Nous avons appris le décès de l’écrivain Daniel Biyaoula. Daniel, je l’ai connu au milieu des années 1990 par l’intermédiaire d’Alain Kounzilat, au seuil des Editions Présence Africaine où il était en compagnie d’un Congolais, futur Renaudot.

Nous fîmes route commune jusqu’à la Place St-Michel. Discutant littérature il confirma qu’il avait pour modèle Honoré de Balzac. On donna raison à l’assertion selon laquelle les meilleurs écrivains ne viennent pas des sections littéraires de nos Universités. Balzac fut juriste. Daniel Biyaoula fut biologiste. Il s’est attelé à disséquer la sociologie des Africains insérés dans l’entre-deux culturel. C’est une grande figure de la littérature qui vient de rendre l’âme. Toutes les condoléances de Congopage à son frère niçois, le Dr. Mabandza et à toute sa famille.

Voici l’éloge funèbre d’Alain Mabanckou, le prix Renaudot :

« Le romancier congolais, de Brazzaville, Daniel Biyaoula nous a quittés ce 25 mai 2014. Résidant en France depuis plusieurs décennies, il s’est illustré dès la fin des années 1990. Trois romans majeurs marquent son oeuvre : L’Impasse, Agonies et La Source de joies.

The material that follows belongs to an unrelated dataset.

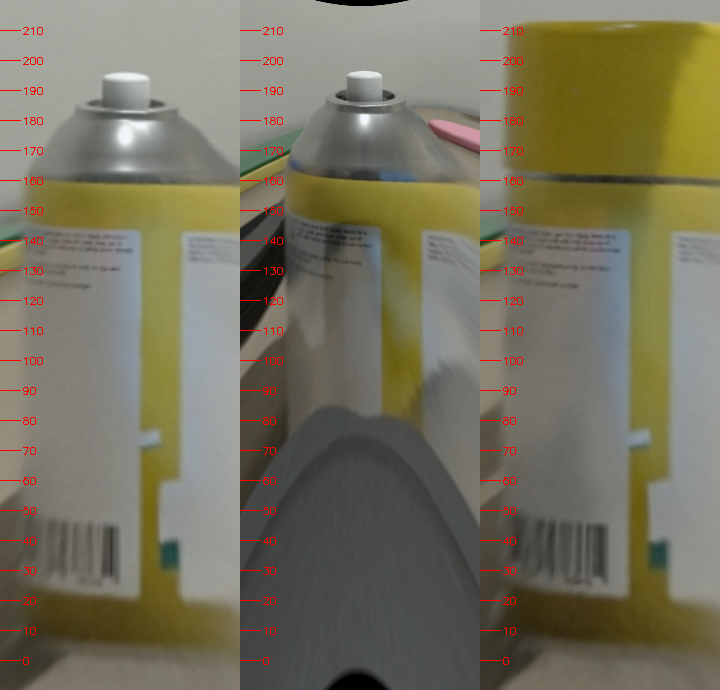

Je l’ai connu en 1997 alors qu’il venait de faire paraître son premier roman, L’Impasse (Présence africaine, 1997), couronné immédiatement par le grand prix littéraire d’Afrique Noire. Par son ton et son écriture iconoclastes, cette fiction de retour au bercail bousculait le paysage de Lettres africaines et montrait à quel point le roman africain n’était plus dominé par la scansion militante et collective, mais devait être désormais perçu sous le prisme de l’individu face au poids de la communauté. Le personnage principal de L’Impasse, Kala, "noir comme le cul d’une marmite", était l’exemple même de l’Africain en déphasage avec les moeurs et les coutumes de sa terre d’origine, le Congo, qu’il décide de fouler après plusieurs années d’absence. Comment pouvait-il se réadapter ? Son salut était aussi cornélien que la situation d’un Samba Diallo dans L’Aventure ambiguë de Cheikh Hamidou Kane. L’Impasse devenait ainsi un roman de toute une génération et marquait l’acte de naissance d’un écrivain atypique, discret, mais exigeant et grand admirateur de Louis-Ferdinand Céline.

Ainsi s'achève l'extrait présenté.